Originally the province of emigrants Irish people are now beginning to be interested in their antecedents and finding out about their past if only to help the people who come looking for their roots.
John Grenham is a professional genialogist whose book is recognised as the standard guide book for Irish geneology.
The articles below are attributable to him.

Tithe Applotment Books

The Composition Act of 1823 specified that tithes due to the Established Church, the Church of Ireland, which had hitherto been payable in kind, should now be paid in money.

As a result, it was necessary to carry out a valuation of the entire country, civil parish by civil parish, to determine how much would be payable by each landholder. This was done over the ensuing 15 years, up to the abolition of tithes in 1838.
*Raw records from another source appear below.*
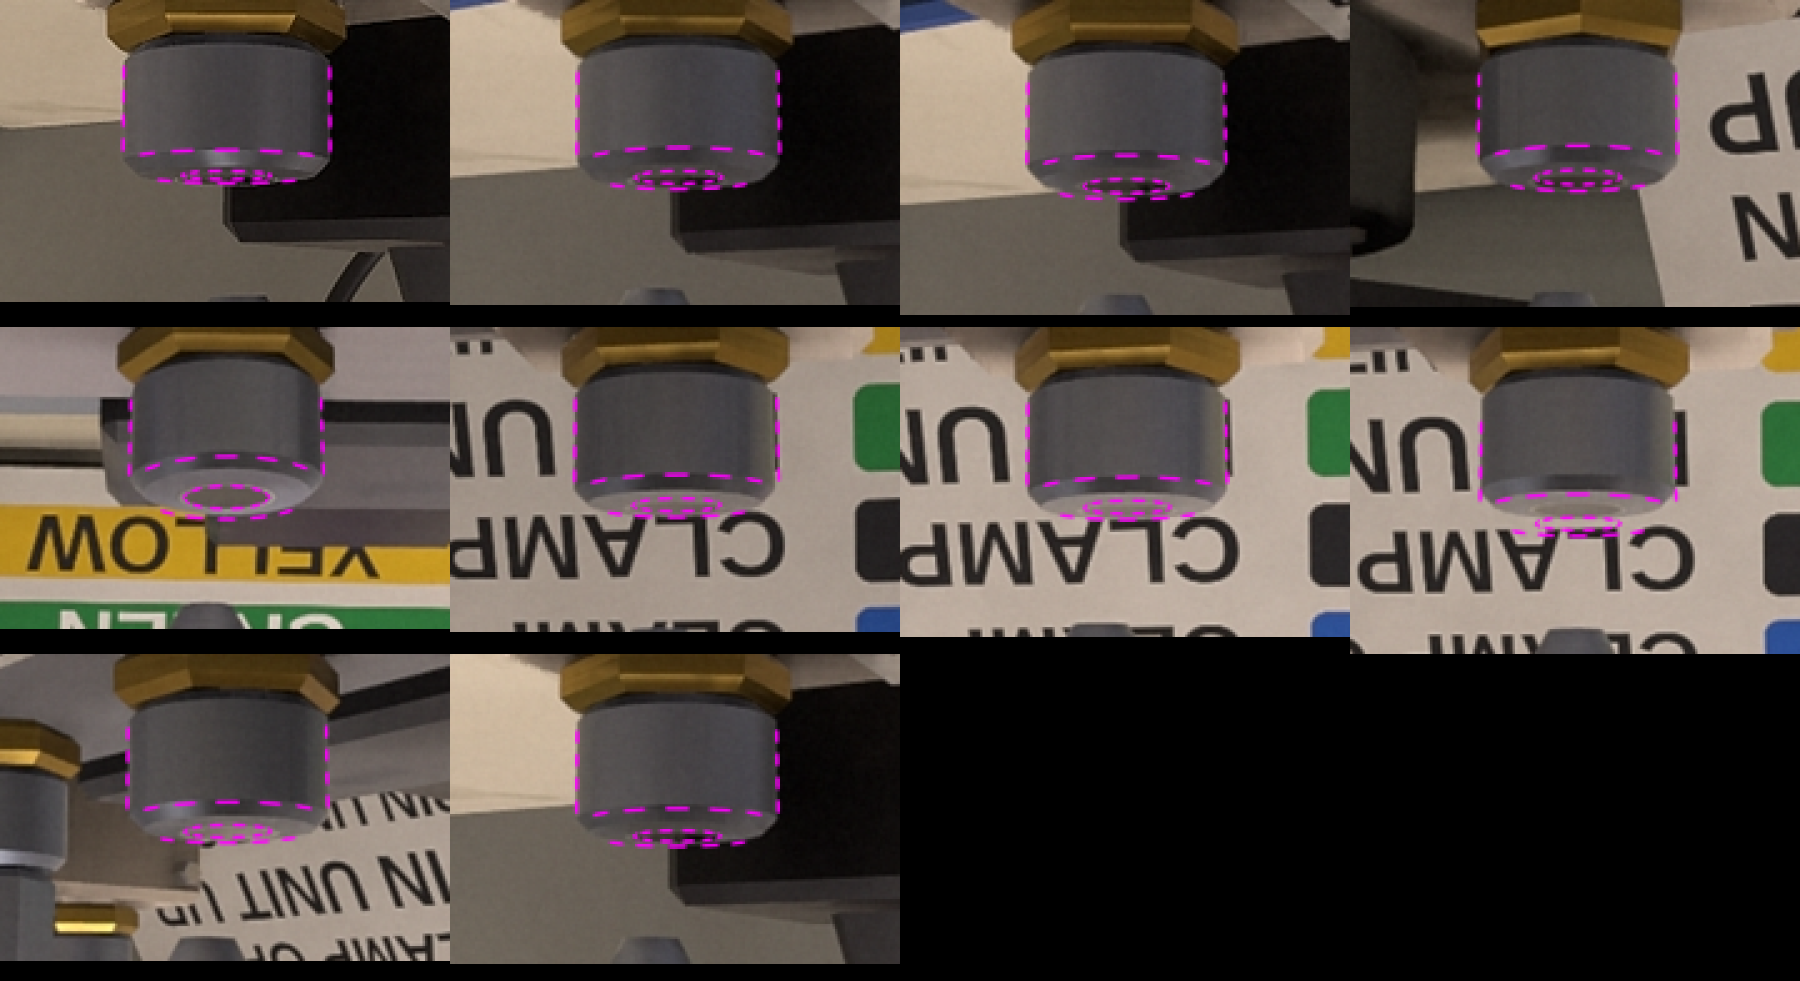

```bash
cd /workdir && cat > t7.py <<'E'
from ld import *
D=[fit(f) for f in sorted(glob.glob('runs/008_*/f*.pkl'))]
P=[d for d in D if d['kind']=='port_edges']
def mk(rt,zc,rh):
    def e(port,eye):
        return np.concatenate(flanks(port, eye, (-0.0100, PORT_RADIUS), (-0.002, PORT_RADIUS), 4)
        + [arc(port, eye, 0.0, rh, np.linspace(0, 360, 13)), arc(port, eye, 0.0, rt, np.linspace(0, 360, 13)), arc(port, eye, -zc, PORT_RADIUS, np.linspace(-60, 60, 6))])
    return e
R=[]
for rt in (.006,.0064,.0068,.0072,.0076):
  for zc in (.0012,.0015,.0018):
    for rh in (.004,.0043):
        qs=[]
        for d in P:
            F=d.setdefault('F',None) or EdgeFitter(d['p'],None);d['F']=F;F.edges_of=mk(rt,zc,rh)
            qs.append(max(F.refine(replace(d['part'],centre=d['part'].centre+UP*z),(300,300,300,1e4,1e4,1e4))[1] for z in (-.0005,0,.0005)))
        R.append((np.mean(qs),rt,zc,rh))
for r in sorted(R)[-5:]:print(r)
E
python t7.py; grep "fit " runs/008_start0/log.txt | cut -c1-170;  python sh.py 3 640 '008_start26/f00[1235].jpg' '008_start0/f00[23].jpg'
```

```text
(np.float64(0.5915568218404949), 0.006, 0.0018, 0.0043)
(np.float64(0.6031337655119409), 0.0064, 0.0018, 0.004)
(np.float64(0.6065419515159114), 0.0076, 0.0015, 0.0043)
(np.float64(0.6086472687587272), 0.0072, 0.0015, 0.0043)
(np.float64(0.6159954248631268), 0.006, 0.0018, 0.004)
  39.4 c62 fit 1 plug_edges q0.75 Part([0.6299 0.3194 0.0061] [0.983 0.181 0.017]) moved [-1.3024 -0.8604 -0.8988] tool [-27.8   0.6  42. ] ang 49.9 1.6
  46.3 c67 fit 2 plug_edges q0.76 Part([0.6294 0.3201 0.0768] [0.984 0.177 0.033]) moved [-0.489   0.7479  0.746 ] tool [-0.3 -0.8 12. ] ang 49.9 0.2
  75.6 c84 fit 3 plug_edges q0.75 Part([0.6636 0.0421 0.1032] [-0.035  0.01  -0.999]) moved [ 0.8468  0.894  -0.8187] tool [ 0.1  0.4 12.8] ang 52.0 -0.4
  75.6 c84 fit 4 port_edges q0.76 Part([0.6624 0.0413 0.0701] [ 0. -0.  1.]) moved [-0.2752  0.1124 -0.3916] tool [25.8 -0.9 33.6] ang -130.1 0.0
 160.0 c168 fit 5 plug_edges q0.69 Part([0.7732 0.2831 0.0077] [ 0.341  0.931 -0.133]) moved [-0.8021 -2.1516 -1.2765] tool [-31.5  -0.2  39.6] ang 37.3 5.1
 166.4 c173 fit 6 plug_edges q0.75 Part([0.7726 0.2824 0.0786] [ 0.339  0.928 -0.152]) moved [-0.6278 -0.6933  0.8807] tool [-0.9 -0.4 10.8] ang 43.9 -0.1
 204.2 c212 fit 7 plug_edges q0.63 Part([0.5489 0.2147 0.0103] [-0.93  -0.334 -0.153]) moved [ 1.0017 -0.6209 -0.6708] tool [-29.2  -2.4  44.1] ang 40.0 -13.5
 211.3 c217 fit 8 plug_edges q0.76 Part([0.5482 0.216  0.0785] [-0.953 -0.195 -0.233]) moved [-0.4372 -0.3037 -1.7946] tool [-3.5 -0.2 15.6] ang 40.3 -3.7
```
Not surprisingly, tithes were fiercely resented by those who were not members of the Church of Ireland, and all the more because the tax was not payable on all land; the exemptions produced spectacular inequalities. In Munster, for instance, tithes were payable on potato patches, but not on grassland, with the result that the poorest had to pay most. The exemptions also mean that the Tithe Books are not comprehensive. Apart from the fact that they omit entirely anyone not in occupation of land, certain categories of land, varying from area to area, are simply passed over in silence. Although not a full list of householders they nonetheless do constitute the only country-wide survey for the period, and are valuable precisely because the heaviest burden of tithes fell on the poorest, for whom few other records survive.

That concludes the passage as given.